The missing Malaysia Airlines Boeing 777-200 sent signals to a satellite for four hours after the aircraft went missing, an indication that it was still flying for hundreds of miles or more, according to a U.S. official briefed on the search for the jet.

This raises the possibility that the plane may have flown far from the current search areas.

Here is a look at three types of signals planes give off, and how they relate to the missing jetliner:

Transponders are electronic devices that automatically identify commercial aircraft within air traffic control radar range and transmit information on the plane's identity, location and altitude to ground radar stations. Beyond radar range, they enable planes to be identified and tracked anywhere in the world by satellite. Transponders can be turned off by pilots.

The missing jet's transponder last communicated with Malaysian civilian radar about an hour after takeoff, when the plane was above the Gulf of Thailand between Malaysia and southern Vietnam.

ACARS - or Aircraft Communications Addressing and Reporting System - is a data link system used to transmit short messages such as weather updates and status reports between aircraft and ground stations via radio or satellite.

According to the U.S. official, ACARS messages sent by the missing plane continued after its transponder went silent, although he wasn't certain for how long.

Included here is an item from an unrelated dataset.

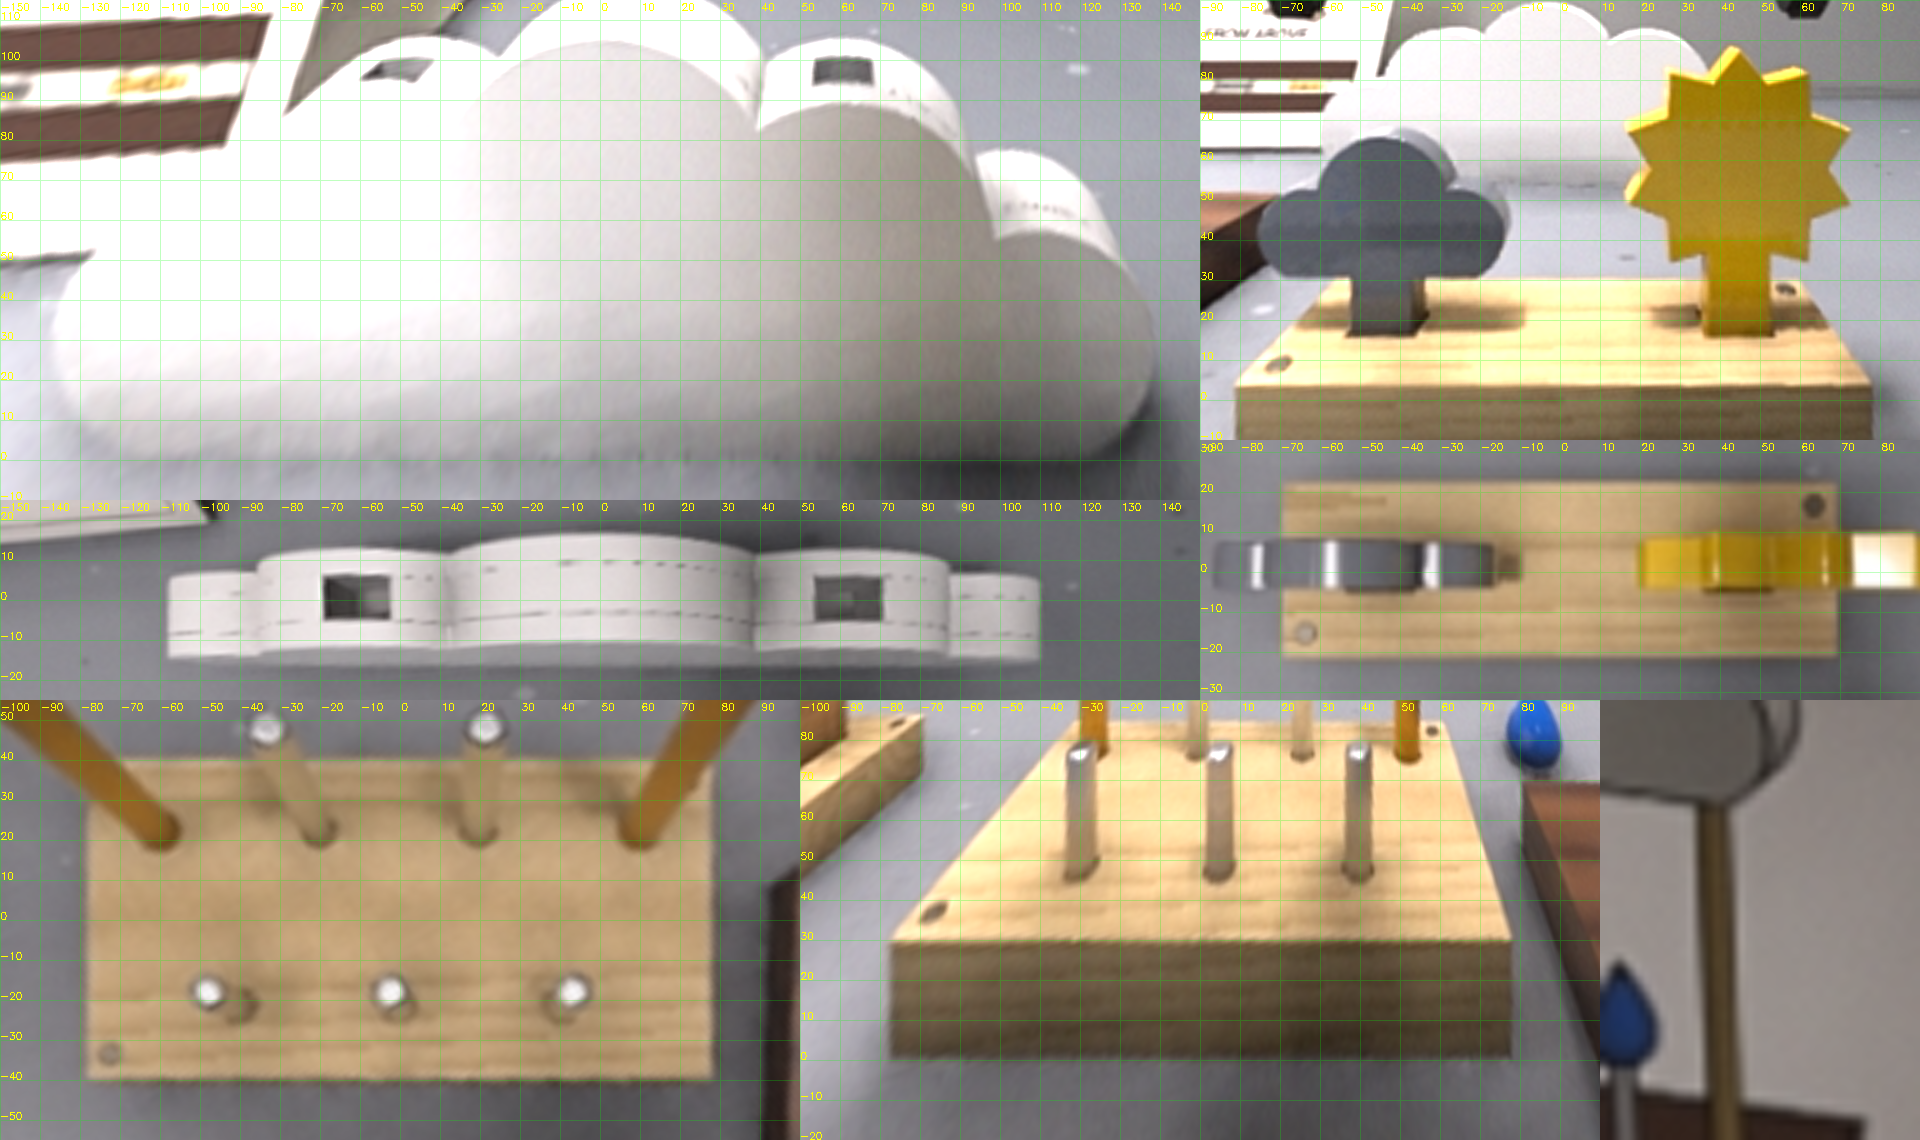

Boeing offers a satellite service that can receive data during a flight on how the aircraft is functioning and relay the information to the plane's home base. The idea is to provide information before the plane lands on whether maintenance work or repairs are needed. Even if an airline does not subscribe to the service, planes still periodically send automated signals - or pings - to the satellite seeking to establish contact.

Malaysia Airlines did not subscribe to the satellite service. The U.S. official said automated pings were received from the jetliner for four hours after it went missing, indicating it probably flew for hundreds of miles beyond its last confirmed sighting on radar.